Это совпадает с окончательным поражением белых и попыток иностранной интервенции.
ОТКРОВЕНИЕ В ЧИТЕ
15 октября 1920 г. министр иностранных дел правительства Врангеля известный русский философ и один из лидеров партии кадетов Петр Струве получил в Крыму письмо с Дальнего Востока. Оно было послано председателем ЦК Восточного бюро, молодым профессором Николаем Устряловым. В нем говорилось, что после поражения Колчака в январе 1920 г. Устрялов стал проповедовать в Сибири «национал-большевизм», ссылаясь на пример Гамбурга. В письме высказывалось сомнение в правильности вооруженного сопротивления большевикам, и в особенности в необходимости какой бы то ни было координации вооруженных действий с Польшей.
Вряд ли Устрялов тогда получил ответ от Струве. Через месяц Крым был захвачен большевиками. Маловероятно, что Устрялов спрашивал тогда у Струве совета. В том же месяце (быть может, письмо просто сопровождало книгу) в Харбине вышел сборник устряловских статей, которые он написал в этом китайском городе, начиная с февраля 1920 г. Сразу после падения Колчака Устрялов призывает белых прекратить вооруженную борьбу против большевиков, так как национальные причины этой борьбы отпали. «Противобольшевистское движение, — говорит он, — силою вещей слишком связало себя с иностранными элементами и поэтому невольно окружило большевизм известным национальным ореолом». Советская власть, по словам Устрялова, стала «национальным фактором современной русской жизни». Устрялов категорически осуждает всякую иностранную интервенцию против Советской России.
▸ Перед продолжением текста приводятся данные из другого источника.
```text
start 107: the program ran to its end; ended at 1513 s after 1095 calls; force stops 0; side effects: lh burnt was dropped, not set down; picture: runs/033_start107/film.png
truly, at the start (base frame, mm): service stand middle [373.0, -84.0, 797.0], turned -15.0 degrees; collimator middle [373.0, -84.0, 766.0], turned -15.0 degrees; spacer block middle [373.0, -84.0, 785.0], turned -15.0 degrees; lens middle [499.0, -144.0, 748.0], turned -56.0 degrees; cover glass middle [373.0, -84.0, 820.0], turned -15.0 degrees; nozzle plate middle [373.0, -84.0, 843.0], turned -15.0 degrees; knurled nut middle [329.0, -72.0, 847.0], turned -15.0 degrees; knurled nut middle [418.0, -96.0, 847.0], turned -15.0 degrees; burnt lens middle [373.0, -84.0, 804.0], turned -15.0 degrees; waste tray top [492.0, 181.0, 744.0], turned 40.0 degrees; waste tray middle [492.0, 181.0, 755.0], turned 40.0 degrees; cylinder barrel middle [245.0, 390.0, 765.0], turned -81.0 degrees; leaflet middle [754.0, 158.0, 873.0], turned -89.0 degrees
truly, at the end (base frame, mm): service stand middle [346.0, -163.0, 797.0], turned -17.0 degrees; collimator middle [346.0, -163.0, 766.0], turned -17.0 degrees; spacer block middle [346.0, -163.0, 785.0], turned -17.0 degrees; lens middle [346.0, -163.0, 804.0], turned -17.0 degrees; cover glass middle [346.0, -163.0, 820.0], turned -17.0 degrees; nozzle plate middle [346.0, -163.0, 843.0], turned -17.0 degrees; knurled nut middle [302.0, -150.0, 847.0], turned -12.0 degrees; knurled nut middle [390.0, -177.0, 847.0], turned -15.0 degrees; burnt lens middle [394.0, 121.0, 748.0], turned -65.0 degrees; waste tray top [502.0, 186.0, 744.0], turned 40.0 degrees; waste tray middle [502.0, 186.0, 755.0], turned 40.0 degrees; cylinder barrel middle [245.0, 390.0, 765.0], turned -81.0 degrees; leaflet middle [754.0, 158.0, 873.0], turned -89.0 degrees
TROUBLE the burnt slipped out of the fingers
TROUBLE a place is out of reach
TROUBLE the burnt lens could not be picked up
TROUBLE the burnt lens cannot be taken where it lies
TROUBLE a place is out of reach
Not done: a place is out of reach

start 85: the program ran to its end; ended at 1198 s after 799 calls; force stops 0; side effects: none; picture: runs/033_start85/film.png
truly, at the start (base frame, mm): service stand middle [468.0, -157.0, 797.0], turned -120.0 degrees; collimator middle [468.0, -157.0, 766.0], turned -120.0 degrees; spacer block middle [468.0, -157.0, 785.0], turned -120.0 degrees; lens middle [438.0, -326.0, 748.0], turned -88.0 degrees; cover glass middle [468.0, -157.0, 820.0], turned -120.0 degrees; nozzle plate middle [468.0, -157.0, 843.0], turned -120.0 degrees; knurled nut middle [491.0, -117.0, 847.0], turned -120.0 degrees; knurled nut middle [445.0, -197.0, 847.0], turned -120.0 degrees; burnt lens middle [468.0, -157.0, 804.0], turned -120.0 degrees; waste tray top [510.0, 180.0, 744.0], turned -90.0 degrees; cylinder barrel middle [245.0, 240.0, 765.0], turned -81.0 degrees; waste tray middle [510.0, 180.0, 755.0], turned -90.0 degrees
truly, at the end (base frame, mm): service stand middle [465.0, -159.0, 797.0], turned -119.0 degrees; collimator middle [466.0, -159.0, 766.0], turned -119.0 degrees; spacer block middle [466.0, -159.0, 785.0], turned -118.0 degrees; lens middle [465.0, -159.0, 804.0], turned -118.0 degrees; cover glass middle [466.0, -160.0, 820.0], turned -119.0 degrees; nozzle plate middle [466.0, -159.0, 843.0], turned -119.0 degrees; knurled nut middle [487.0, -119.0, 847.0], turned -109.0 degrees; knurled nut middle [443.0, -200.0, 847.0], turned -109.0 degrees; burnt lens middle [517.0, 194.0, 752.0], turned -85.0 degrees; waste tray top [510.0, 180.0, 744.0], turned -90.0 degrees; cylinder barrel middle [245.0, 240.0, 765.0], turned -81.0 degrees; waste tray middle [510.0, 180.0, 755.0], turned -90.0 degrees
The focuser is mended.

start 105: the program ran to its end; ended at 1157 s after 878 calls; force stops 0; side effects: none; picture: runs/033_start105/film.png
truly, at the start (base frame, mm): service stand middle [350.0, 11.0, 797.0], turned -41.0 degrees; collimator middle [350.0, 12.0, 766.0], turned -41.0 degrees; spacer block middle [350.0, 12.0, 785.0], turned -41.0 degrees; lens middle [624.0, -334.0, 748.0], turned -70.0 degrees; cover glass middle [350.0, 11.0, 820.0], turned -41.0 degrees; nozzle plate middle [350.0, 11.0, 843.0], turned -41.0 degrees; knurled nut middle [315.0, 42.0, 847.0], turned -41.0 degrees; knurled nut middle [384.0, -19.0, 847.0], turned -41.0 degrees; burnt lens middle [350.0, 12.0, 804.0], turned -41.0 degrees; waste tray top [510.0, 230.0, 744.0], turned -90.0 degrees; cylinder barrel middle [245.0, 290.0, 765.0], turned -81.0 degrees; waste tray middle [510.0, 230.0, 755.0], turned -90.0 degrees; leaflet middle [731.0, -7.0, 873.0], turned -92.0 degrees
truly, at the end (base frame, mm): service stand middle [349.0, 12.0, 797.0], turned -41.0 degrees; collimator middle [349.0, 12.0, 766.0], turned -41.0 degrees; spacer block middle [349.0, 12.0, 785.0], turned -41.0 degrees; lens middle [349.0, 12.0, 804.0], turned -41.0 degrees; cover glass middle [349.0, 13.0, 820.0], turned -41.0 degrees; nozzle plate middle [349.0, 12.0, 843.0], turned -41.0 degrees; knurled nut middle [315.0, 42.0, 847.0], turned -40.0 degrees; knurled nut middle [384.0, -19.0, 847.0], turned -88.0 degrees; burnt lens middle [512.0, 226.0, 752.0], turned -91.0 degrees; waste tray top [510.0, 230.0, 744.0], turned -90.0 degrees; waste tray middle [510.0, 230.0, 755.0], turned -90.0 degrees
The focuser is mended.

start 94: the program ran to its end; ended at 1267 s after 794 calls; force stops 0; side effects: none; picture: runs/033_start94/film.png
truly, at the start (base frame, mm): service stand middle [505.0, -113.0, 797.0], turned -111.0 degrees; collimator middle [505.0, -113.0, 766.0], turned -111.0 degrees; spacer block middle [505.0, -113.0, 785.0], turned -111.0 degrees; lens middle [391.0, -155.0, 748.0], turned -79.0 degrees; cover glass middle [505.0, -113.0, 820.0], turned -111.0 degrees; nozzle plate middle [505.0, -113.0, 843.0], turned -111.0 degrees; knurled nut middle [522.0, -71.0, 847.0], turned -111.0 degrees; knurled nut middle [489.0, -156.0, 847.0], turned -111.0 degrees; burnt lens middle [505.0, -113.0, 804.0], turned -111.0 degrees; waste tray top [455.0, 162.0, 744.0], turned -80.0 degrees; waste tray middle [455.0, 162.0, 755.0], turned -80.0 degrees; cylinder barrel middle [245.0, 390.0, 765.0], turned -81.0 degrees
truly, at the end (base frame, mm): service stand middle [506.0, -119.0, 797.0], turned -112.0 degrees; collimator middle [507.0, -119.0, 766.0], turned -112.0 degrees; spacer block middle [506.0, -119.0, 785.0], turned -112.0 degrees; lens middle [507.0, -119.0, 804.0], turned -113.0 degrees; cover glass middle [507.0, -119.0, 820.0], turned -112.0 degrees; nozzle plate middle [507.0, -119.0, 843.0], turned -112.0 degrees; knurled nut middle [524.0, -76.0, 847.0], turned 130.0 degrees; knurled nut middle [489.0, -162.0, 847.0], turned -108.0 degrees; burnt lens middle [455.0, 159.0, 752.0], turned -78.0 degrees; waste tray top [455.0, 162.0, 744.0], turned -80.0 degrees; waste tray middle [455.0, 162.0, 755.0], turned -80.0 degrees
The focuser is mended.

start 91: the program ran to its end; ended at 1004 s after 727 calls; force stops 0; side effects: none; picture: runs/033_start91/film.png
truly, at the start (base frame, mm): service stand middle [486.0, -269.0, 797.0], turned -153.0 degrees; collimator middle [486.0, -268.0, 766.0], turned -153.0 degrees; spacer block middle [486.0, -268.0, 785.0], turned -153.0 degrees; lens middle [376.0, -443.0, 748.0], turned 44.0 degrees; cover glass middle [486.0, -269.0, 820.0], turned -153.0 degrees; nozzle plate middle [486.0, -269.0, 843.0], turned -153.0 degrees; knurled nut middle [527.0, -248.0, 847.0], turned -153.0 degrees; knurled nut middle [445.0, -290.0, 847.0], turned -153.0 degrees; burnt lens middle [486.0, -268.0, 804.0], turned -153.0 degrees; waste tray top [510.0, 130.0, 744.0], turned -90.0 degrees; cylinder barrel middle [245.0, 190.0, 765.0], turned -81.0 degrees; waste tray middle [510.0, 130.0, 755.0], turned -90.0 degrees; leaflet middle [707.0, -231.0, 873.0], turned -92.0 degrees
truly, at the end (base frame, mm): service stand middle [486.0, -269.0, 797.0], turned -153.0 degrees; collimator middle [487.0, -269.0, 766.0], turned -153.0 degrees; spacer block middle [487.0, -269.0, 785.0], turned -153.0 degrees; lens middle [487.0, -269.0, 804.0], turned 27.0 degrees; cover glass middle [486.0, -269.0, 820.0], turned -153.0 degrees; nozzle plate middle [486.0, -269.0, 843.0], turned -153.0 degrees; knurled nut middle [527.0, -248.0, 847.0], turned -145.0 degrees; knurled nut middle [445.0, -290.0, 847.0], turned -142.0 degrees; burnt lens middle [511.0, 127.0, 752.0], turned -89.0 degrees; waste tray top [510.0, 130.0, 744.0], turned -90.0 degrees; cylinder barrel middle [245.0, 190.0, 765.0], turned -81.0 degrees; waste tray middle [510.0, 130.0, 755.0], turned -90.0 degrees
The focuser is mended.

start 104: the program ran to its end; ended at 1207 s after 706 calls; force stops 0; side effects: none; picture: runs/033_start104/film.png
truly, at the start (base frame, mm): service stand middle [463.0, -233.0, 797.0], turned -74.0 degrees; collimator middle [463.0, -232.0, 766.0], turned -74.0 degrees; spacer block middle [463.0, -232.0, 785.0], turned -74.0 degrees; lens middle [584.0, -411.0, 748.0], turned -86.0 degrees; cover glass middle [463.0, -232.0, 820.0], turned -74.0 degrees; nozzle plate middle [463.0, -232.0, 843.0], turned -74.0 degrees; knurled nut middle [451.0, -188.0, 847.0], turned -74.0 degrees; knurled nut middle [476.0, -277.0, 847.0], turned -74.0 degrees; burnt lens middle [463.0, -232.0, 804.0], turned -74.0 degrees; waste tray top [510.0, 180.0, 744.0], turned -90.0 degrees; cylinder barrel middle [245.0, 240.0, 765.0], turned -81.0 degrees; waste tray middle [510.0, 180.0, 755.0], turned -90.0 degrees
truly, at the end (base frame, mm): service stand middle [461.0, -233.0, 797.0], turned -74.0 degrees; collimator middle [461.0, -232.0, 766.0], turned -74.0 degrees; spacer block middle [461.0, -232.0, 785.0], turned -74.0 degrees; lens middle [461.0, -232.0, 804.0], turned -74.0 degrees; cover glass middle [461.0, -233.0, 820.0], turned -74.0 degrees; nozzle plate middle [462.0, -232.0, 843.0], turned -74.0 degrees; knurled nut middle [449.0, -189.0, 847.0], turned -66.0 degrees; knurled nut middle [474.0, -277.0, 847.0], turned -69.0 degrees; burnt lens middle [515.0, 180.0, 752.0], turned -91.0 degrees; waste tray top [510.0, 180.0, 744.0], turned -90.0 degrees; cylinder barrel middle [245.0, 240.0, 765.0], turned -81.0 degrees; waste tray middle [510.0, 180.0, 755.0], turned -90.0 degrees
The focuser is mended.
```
Он идет гораздо дальше Шульгина, утверждая, что «интересы Советской власти будут фатально совпадать с государственными интересами России» и что «большевизм логикой вещей от якобинизма будет эволюционировать к наполеонизму».
Сборник статей Устрялова — первая четко выраженная программа русского национал-большевизма, и он исходит в ней из совершенно других принципов, чем скифство.
Что предшествовало его появлению?
Н. Устрялов
Устрялов был молодым профессором-правоведом, незадолго до революции окончившим Московский университет. Февральскую революцию он встречает активным кадетом. Но в отличие от основной части своей партии Устрялов явно начинает тяготеть к идее сильной власти. В мае 1917 г. он указывает на необходимость твердой, сильной и единой власти.
Но пока еще он остается в рамках общего кадетского энтузиазма, Февральская революция — это не просто победа одной какой-либо группы над другой или же одного класса над другим. «Она есть победа истины над ложью, добра над злом!»
Про готовящееся же Учредительное собрание он говорит как о кличе победившего народа. Видимо в конце 1917 г. он избирается председателем Калужского губернского комитета партии. В начале 1918 г. он вместе с молодыми кадетами Ю. Ключниковым и Ю. Потехиным начинает издавать еженедельник «Накануне», в котором выступают такие авторы, как Бердяев, Кизеветтер, Струве, Белоруссов и, кажется, даже Брюсов. К сожалению, журнал «Накануне» нам пока недоступен, но можно высказать предположение, что именно в его атмосфере была подготовлена будущая позиция Устрялова, Ключникова и Потехина, ставших впоследствии основателями сменовеховства. О том, с какими идеями они тогда соприкасались, свидетельствует беседа Устрялова с одним, как он говорит, «крупным русским человеком» (уж не Бердяев ли?), который сказал ему: «Я от всей души желаю мировой революции, которая потрясла бы в корне жизнь всех цивилизованных народов. Желаю потому, что она повлечет за собой глубочайшую всемирную реакцию духа, которая одна лишь способна оздоровить нынешнее человечество».